American visual artist

Pat Colville (born New Orleans, Louisiana, 1931) is a contemporary American artist who works in painting, drawing, and sculpture. Her work holds a commitment to abstraction and is influenced by early Asian landscape paintings.

== Early life and education ==
Colville was born in New Orleans, Louisiana, in 1931, and moved to Houston at the age of 17. Colville received her BS from the University of Houston in 1952 and her MFA from the University of Oklahoma in 1977.

== Work ==
Colville has presented solo exhibitions at the New Orleans Museum of Art and Contemporary Arts Museum Houston and has also exhibited her work at the Art Museum of South Texas and the San Antonio Museum of Art.

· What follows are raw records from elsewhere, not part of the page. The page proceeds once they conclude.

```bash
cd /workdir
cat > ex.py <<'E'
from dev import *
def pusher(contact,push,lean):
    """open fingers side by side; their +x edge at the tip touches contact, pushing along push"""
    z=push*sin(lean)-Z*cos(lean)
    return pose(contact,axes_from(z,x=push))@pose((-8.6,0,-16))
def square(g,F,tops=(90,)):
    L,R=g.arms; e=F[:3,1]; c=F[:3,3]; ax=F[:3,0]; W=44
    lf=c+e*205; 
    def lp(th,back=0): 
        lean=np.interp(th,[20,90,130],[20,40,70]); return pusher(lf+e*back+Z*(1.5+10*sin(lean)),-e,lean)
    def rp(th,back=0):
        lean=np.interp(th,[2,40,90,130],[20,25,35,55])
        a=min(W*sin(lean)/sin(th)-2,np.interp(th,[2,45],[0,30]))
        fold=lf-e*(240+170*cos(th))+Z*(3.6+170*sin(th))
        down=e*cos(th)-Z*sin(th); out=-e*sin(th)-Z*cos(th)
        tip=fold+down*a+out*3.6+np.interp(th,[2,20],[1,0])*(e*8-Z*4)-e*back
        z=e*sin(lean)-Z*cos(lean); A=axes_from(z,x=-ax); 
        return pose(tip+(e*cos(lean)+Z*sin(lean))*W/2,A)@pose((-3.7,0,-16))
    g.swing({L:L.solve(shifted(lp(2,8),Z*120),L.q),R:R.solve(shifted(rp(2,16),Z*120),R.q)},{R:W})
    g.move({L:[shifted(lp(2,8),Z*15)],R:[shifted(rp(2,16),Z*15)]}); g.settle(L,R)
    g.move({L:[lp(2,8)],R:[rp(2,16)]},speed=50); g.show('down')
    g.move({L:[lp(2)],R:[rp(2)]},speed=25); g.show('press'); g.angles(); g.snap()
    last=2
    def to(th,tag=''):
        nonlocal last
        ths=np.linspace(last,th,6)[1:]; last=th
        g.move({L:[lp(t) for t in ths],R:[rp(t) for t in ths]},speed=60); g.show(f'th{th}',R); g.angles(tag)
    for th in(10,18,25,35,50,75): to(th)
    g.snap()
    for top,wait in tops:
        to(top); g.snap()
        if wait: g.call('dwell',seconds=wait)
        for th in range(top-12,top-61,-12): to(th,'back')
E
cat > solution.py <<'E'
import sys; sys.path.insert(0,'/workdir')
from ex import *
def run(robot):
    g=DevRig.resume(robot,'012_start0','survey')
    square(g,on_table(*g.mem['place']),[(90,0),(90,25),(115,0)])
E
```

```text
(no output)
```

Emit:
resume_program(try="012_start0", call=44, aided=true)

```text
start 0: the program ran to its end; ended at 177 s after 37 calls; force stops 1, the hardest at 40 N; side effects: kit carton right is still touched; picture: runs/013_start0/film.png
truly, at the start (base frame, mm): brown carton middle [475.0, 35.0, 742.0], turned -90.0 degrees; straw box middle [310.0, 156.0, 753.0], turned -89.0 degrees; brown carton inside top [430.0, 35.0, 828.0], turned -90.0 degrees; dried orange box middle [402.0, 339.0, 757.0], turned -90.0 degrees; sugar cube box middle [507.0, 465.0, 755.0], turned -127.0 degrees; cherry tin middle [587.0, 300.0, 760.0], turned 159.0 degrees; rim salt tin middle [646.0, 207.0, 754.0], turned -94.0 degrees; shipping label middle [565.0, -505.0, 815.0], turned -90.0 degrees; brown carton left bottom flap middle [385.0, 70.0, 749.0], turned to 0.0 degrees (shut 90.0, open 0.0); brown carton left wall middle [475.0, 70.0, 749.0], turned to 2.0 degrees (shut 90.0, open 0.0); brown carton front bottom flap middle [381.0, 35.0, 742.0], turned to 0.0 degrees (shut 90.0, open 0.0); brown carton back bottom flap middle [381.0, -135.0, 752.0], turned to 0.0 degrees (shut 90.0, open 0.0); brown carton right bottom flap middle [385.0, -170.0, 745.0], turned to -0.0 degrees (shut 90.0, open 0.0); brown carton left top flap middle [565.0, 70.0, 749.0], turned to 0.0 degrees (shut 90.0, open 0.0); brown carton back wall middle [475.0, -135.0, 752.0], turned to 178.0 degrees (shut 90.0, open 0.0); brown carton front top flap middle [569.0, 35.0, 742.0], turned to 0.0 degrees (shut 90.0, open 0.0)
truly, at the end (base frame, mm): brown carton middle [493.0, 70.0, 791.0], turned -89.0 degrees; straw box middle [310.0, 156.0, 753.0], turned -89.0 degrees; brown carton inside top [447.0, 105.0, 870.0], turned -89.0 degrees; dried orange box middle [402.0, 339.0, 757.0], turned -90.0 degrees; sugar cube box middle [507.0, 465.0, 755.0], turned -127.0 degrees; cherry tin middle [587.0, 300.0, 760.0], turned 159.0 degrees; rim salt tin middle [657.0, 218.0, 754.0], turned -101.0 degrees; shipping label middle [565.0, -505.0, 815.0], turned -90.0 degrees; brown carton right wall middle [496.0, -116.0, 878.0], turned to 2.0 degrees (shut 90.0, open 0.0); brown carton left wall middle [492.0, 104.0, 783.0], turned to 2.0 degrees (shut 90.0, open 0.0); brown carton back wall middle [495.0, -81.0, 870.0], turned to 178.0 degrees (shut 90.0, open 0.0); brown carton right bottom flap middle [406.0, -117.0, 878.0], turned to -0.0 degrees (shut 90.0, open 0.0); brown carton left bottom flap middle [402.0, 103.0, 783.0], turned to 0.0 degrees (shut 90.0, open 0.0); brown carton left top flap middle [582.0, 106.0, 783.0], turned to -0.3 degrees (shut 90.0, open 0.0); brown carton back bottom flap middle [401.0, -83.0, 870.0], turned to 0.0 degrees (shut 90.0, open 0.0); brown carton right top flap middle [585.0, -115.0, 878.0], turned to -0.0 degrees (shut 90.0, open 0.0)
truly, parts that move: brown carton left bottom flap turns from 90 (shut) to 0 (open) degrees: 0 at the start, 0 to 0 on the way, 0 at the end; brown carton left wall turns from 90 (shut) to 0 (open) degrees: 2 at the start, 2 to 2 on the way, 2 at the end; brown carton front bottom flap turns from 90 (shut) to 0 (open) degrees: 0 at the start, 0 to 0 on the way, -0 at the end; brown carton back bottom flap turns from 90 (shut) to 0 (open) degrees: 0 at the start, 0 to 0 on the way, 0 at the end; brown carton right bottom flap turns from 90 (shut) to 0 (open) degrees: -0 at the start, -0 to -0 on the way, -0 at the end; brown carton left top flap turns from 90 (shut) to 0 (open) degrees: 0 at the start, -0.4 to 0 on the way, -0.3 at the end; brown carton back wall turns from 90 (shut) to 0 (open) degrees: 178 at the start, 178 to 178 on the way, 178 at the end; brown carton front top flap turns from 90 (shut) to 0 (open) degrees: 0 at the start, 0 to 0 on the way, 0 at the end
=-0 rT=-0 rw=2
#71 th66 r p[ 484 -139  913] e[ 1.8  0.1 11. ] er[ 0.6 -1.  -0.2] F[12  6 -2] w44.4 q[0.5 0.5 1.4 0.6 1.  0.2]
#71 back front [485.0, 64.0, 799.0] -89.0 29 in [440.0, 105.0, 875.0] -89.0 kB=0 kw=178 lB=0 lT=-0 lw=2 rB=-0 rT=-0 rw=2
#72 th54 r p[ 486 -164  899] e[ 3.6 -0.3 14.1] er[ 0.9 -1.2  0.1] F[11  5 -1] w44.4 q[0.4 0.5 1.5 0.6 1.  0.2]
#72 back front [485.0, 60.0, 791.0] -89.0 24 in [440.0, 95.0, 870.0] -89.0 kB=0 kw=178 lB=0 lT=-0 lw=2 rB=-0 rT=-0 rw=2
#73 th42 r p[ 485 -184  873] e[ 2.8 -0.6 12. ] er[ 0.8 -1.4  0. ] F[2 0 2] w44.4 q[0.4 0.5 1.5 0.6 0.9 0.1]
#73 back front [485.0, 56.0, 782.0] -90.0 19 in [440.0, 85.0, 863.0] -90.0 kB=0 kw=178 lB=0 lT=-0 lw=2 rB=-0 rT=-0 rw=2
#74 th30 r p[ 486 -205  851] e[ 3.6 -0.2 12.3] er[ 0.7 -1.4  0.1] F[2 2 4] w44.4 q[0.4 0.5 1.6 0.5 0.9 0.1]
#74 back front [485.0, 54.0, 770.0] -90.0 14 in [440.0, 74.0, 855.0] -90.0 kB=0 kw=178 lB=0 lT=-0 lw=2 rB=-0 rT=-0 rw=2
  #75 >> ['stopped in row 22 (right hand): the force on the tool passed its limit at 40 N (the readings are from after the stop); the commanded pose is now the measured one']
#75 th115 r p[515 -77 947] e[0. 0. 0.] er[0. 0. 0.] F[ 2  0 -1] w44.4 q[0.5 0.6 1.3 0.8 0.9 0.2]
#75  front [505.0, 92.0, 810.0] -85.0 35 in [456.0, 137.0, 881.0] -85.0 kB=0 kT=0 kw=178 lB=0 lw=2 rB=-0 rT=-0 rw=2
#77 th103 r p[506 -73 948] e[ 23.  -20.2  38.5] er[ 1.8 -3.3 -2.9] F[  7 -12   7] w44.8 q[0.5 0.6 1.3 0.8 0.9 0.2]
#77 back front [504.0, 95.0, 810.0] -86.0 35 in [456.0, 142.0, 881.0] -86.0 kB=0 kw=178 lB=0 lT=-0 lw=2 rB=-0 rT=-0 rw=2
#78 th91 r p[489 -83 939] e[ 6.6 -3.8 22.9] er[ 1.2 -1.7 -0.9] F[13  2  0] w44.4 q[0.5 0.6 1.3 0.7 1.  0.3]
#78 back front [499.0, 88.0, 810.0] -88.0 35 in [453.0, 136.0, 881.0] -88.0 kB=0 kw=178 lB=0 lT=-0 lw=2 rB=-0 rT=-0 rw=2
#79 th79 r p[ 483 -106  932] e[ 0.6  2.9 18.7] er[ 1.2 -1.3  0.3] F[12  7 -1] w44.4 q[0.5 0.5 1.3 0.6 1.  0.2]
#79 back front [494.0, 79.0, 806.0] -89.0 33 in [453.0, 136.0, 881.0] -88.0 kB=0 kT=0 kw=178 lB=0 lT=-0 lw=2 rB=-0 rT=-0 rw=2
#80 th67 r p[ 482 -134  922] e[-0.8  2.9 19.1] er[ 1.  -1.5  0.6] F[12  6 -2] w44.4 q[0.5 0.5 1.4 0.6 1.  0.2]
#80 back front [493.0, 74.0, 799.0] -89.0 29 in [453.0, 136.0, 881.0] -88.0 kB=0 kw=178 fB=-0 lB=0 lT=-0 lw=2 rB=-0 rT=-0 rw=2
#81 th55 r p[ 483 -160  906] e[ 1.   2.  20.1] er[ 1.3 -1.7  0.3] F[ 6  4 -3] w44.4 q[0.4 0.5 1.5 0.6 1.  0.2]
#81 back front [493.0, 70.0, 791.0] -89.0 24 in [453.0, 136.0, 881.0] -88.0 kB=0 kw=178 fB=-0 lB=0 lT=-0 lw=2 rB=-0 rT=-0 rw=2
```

Colville has taught extensively, including 20 years at the Cooper Union in New York as well as Sarah Lawrence College in New York, Houston Museum School, St. Thomas University, The University of Houston, and Bennington College.

She is the recipient of two National Endowment for the Arts Grants, a Pollock-Krasner Foundation Grant, a Benjamin Altman Award, a New York State Creative Arts Program Fellowship, and an American Association of University Women Fellowship.

Colville is represented by Moody Gallery (Houston).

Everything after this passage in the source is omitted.